Infinitely Losing My Edge
Yeah, I'm losing my edge.
I'm losing my edge.
The kids are coming up from behind.
I'm losing my edge.
I'm losing my edge to the kids from Chad and from Winnipeg.
But I was there.
I was there in 1977.
I was there at the first Zapp show in Hamilton.
I'm losing my edge.
I'm losing my edge to the kids whose footsteps I hear when they get on the decks.
I'm losing my edge to the internet seekers who can tell me every member of every good group from 1964 to 1971.
I'm losing my edge.
To all the kids in Accra and Houston.
I'm losing my edge to the art-school Tokyo kids in little jackets and borrowed nostalgia for the unremembered nineties.
I'm losing my edge.
I'm losing my edge.
I can hear the footsteps every night on the decks.
But I was there.
I was there in 1967 at the first Rodriguez practice in a loft in Detroit.
I was working on the synthesizer sounds with much patience.
I was there when Tom Verlaine started up his first band.
I told him, "Don't do it that way. You'll never make a dime."
I was there.
I was the first guy playing Bad Manners to the rock kids.
I played it at the 40 Watt.
Everybody thought I was crazy.
We all know.
I was there.
I was there.
I've never been wrong.
But I'm losing my edge to better-looking people with better ideas and more talent.
And they're actually really, really nice.
I'm losing my edge.
I heard you have a compilation of every good song ever done by anybody.
Every great song by Mr. Review. All the underground hits.
All The Flesh Eaters tracks. I heard you have a vinyl of every Nation of Ulysses record on German import.
I heard that you have a white label of every seminal crunk hit - 1985, '86, '87.
I heard that you have a CD compilation of every good '60s cut and another box set from the '80s.
I hear you're buying a snare and a synthesizer and are throwing your macbook out the window because you want to make something real. You want to make a Throbbing Gristle record.
I hear that you and your band have sold your marimba and bought a mellotron.
I hear that you and your band have sold your mellotron and bought a marimba.
I hear everybody that you know is more relevant than everybody that I know.
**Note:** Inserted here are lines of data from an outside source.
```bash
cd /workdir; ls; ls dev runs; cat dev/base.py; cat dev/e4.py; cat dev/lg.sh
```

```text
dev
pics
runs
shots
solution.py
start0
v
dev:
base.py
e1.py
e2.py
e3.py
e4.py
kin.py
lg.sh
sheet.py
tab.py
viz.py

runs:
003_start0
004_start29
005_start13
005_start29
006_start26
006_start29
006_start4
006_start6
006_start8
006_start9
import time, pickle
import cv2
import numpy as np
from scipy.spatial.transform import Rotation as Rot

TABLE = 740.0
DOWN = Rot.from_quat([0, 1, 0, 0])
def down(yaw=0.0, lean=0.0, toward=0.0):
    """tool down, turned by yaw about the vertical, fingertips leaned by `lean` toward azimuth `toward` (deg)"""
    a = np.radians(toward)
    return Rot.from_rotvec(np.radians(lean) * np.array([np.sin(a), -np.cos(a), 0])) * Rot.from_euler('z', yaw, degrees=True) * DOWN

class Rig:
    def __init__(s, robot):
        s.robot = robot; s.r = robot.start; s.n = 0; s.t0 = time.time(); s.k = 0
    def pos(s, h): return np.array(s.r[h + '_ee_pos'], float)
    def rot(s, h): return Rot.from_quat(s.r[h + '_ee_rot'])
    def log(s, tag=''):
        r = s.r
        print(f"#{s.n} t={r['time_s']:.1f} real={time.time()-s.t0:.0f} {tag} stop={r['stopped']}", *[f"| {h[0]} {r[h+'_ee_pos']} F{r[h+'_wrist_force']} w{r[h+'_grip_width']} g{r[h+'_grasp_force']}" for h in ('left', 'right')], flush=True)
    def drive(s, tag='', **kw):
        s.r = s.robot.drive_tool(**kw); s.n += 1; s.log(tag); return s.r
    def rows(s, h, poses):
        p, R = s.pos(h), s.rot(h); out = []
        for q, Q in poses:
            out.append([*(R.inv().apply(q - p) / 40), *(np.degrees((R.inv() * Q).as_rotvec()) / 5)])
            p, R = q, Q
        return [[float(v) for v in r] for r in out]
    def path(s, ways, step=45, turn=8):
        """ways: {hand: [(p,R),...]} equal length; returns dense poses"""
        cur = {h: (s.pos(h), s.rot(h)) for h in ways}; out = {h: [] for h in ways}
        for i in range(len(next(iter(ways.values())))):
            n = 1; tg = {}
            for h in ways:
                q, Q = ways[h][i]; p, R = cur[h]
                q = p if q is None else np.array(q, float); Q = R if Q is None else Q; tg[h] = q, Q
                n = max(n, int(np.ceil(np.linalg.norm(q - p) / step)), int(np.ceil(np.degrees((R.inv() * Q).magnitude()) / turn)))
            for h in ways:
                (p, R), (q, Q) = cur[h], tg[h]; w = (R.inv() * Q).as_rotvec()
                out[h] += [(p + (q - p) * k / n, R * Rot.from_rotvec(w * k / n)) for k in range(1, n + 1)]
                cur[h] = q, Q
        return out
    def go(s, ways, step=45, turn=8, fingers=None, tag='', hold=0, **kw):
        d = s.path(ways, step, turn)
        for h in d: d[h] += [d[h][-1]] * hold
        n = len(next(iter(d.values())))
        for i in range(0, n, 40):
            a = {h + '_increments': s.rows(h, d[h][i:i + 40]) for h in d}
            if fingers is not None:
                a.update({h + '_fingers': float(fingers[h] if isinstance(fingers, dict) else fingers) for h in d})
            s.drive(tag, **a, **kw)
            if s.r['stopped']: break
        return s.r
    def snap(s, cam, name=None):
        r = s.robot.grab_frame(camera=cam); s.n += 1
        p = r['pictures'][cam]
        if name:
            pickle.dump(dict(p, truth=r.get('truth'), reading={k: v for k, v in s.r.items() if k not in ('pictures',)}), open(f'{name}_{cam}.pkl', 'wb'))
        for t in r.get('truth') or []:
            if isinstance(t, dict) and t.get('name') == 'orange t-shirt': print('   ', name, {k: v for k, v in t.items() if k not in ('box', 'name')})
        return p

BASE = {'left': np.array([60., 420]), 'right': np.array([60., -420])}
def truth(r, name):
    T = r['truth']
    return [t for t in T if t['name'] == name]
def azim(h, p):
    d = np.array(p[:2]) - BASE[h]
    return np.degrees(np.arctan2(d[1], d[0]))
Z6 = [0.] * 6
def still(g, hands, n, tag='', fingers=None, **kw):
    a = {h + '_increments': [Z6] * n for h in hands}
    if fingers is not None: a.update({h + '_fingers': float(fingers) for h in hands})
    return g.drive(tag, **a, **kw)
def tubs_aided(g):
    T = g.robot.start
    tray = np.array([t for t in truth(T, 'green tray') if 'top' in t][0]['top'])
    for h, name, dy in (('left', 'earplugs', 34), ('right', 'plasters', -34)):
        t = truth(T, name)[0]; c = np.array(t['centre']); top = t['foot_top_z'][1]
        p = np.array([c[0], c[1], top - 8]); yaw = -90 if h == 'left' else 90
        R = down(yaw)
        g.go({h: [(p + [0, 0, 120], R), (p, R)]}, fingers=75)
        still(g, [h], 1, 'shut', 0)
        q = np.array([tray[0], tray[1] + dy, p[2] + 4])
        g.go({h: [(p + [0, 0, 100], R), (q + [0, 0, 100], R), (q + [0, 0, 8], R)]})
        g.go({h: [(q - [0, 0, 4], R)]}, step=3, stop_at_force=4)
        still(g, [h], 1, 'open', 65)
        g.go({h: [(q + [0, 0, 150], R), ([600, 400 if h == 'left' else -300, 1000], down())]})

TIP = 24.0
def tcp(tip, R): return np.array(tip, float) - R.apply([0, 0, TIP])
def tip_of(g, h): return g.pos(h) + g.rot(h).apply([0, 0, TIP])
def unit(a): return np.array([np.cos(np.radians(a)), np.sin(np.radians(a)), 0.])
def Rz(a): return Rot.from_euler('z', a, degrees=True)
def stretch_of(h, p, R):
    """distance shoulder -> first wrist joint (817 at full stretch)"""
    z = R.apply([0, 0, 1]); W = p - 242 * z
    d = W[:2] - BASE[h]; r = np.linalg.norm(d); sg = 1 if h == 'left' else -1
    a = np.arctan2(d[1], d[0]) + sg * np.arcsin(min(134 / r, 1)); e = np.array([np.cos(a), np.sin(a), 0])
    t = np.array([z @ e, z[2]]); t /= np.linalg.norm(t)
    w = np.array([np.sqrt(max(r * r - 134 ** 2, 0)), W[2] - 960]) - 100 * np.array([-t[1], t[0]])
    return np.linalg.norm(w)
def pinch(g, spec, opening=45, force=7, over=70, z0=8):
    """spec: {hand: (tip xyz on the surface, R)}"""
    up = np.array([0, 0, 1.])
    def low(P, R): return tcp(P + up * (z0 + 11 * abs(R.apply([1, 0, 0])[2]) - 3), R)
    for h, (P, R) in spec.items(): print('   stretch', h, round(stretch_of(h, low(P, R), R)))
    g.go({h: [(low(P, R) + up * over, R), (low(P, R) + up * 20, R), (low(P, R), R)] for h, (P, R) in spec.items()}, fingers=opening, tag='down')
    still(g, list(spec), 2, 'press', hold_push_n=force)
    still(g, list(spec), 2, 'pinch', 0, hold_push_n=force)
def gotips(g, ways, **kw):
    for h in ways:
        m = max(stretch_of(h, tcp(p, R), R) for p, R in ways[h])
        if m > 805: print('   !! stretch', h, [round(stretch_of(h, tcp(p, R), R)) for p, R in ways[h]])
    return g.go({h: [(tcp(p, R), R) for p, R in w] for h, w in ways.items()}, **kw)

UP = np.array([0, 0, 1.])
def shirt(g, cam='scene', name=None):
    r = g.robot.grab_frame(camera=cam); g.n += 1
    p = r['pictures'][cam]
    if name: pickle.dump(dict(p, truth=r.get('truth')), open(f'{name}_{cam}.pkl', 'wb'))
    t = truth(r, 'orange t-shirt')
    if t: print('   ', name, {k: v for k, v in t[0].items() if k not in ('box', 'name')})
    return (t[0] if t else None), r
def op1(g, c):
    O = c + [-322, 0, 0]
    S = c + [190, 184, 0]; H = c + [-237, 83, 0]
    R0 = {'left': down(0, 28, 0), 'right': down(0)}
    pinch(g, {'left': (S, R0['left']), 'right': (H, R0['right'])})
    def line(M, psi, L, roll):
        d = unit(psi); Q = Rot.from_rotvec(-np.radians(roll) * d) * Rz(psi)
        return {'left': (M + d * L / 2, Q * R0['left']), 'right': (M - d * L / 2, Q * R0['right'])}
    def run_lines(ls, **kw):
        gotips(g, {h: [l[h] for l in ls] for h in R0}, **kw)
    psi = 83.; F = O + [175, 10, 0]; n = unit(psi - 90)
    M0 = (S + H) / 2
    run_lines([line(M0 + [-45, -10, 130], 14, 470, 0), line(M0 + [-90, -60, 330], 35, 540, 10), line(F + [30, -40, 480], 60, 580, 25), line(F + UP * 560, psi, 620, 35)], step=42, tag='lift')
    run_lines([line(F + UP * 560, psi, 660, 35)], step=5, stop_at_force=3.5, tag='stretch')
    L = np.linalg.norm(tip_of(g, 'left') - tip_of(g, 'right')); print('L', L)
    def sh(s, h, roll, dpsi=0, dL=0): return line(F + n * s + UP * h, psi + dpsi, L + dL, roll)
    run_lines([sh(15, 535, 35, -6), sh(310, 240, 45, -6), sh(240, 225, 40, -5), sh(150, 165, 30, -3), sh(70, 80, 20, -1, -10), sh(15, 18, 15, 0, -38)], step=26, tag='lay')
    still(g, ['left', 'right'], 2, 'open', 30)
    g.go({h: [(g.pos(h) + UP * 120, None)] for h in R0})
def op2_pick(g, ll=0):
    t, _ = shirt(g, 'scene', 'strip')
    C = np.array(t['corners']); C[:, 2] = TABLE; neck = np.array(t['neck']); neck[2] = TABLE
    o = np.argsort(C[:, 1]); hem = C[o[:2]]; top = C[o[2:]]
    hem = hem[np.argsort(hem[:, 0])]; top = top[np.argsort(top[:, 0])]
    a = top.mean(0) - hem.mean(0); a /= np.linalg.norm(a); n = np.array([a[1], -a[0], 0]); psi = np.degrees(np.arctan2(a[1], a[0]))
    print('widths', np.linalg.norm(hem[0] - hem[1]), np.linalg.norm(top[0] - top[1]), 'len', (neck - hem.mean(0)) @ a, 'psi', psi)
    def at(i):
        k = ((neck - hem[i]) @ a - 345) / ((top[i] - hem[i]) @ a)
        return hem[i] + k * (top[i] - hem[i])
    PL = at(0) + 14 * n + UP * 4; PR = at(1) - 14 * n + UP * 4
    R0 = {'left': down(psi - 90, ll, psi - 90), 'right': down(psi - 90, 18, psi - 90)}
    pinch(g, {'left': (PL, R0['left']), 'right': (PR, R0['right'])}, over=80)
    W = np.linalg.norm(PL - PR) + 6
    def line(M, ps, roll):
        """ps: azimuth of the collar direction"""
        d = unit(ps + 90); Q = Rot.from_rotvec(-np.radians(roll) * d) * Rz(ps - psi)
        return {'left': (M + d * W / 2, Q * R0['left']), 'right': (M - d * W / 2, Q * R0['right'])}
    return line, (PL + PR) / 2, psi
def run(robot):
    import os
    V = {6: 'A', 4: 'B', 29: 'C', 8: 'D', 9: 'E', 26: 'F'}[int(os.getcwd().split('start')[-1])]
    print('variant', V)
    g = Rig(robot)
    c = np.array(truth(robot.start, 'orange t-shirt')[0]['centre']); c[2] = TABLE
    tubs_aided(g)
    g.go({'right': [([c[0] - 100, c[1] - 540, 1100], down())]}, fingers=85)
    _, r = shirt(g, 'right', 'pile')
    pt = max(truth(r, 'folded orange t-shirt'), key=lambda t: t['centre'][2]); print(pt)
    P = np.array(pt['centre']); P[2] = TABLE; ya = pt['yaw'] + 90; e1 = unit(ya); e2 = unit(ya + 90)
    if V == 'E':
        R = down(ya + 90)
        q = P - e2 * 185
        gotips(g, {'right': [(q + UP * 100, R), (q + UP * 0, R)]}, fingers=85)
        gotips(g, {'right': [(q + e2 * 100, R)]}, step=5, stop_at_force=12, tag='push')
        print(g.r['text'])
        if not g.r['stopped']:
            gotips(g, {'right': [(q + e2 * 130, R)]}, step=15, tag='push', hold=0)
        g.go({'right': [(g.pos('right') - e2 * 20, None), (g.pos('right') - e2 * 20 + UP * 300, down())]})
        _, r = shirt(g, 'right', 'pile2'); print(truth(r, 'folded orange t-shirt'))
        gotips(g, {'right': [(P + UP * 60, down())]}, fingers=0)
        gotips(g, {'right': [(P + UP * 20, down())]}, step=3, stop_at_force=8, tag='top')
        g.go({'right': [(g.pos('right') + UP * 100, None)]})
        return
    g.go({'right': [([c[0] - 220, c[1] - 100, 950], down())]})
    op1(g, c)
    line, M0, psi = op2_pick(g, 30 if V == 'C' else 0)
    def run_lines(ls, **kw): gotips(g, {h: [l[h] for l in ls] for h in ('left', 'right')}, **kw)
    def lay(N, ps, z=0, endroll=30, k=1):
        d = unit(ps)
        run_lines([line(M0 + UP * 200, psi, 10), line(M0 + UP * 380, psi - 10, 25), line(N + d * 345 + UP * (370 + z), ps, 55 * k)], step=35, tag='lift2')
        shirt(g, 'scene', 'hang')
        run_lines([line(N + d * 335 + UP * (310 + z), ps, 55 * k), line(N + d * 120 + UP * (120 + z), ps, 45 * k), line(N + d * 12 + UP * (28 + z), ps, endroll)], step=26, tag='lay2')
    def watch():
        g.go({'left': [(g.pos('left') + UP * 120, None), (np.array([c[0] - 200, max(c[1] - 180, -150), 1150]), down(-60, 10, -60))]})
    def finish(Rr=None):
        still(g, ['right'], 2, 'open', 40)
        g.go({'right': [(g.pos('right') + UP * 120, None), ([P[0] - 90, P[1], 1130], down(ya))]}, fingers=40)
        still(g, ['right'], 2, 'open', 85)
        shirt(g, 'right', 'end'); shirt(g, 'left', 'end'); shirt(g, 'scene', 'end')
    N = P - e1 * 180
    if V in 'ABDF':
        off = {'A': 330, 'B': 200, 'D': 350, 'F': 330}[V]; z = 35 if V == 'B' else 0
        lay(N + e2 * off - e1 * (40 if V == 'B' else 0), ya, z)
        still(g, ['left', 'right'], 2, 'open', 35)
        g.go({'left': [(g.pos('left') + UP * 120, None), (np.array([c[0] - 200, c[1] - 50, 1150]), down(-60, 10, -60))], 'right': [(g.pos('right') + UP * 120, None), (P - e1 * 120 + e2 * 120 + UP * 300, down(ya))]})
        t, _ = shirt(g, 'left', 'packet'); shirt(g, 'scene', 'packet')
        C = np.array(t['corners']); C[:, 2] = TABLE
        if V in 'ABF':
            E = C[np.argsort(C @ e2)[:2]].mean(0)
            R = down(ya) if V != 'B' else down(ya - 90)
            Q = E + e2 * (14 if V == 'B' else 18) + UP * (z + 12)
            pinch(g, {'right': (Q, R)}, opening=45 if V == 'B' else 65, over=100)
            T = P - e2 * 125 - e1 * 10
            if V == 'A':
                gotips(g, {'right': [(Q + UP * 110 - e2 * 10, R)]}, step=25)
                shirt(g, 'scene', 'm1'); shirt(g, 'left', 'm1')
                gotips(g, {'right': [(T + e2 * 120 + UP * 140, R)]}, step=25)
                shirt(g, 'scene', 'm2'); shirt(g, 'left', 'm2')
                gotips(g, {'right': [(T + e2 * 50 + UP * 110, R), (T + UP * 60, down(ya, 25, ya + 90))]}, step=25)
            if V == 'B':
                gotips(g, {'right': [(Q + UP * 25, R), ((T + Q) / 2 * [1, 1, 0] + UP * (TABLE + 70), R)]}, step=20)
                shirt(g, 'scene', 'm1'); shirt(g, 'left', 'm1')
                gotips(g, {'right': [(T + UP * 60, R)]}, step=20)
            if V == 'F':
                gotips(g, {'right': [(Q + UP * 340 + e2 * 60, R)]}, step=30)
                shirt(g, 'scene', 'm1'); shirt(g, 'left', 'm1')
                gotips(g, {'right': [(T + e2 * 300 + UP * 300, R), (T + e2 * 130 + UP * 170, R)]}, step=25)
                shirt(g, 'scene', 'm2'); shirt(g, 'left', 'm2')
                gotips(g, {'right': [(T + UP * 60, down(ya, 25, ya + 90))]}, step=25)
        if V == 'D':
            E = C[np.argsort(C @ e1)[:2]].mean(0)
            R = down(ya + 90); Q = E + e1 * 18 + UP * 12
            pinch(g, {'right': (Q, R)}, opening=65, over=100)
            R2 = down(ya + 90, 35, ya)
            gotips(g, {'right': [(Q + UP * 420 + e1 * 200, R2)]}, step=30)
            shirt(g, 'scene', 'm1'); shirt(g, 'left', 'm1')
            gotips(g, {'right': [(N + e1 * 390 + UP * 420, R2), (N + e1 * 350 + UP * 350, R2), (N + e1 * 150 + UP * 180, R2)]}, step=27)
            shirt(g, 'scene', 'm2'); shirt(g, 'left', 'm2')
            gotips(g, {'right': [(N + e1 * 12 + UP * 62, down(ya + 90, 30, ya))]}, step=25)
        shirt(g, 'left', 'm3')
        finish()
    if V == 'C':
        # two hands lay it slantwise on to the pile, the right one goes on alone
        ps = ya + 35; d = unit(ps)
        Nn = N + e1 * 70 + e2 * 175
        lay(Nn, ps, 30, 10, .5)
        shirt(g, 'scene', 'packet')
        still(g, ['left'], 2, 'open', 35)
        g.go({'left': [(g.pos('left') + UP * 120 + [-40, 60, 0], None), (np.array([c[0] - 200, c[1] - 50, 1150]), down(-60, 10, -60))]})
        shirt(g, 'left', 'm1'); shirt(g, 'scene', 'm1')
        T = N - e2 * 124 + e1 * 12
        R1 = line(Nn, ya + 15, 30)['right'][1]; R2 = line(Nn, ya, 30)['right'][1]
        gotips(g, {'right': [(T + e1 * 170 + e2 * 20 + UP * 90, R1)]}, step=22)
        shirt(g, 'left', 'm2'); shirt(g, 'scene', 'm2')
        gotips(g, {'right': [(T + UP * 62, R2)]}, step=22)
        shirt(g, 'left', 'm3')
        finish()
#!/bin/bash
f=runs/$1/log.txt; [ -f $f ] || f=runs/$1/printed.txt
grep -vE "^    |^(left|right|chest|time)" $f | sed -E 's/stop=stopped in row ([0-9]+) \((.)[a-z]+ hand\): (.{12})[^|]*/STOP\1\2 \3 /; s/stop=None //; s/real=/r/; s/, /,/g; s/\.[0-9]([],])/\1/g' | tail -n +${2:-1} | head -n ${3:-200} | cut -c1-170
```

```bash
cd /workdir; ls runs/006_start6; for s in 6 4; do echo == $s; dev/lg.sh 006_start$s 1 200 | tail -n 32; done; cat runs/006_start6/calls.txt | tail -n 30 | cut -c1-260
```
But have you seen my records?
Godley & Creme,
The Angels of Light,
John Holt,
John Coltrane,
Eurythmics,
The Sound,
Nico,
Ken Boothe,
Dawn Penn,
Bobby Hutcherson,
The Mummies,
Black Flag,
Electric Light Orchestra,
Kaleidoscope,
The Stooges,
Girls At Our Best!,
Robert Görl,
Amon Düül,
Pet Shop Boys,
The Mighty Diamonds,
Sun Ra,
Dr. Dre and Snoop Doggy Dog,
Leonard Cohen,
The Men They Couldn't Hang,
Bang on a Can All-Stars,
E-Dancer,
Smog,
Joey Negro,
Gichy Dan,
The Techniques,
Bootsy Collins,
Fear,
Con Funk Shun,
Barry Ungar,
AZ,
Black Moon,
F. McDonald,
Scrapy,
Shoche,
Sight & Sound,
Siglo XX,
Icehouse,
Fatback Band,
The J.B.'s,
Kenny Larkin,
Silicon Teens,
The Misunderstood,
Altered Images,
The Real Kids,
The Busters,
Massinfluence,
Bobbi Humphrey,
Crooked Eye,
Suicide,
8 Eyed Spy,
The Shadows of Knight,
Sixth Finger,
R.M.O.,
The Star Department,
Tears for Fears,
Monks, Monks, Monks, Monks.
You don't know what you really want.
You don't know what you really want.
You don't know what you really want.
You don't know what you really want.
You don't know what you really want.
You don't know what you really want.
You don't know what you really want.
You don't know what you really want.
You don't know what you really want.
You don't know what you really want.
You don't know what you really want.
You don't know what you really want.
You don't know what you really want.
You don't know what you really want.
You don't know what you really want.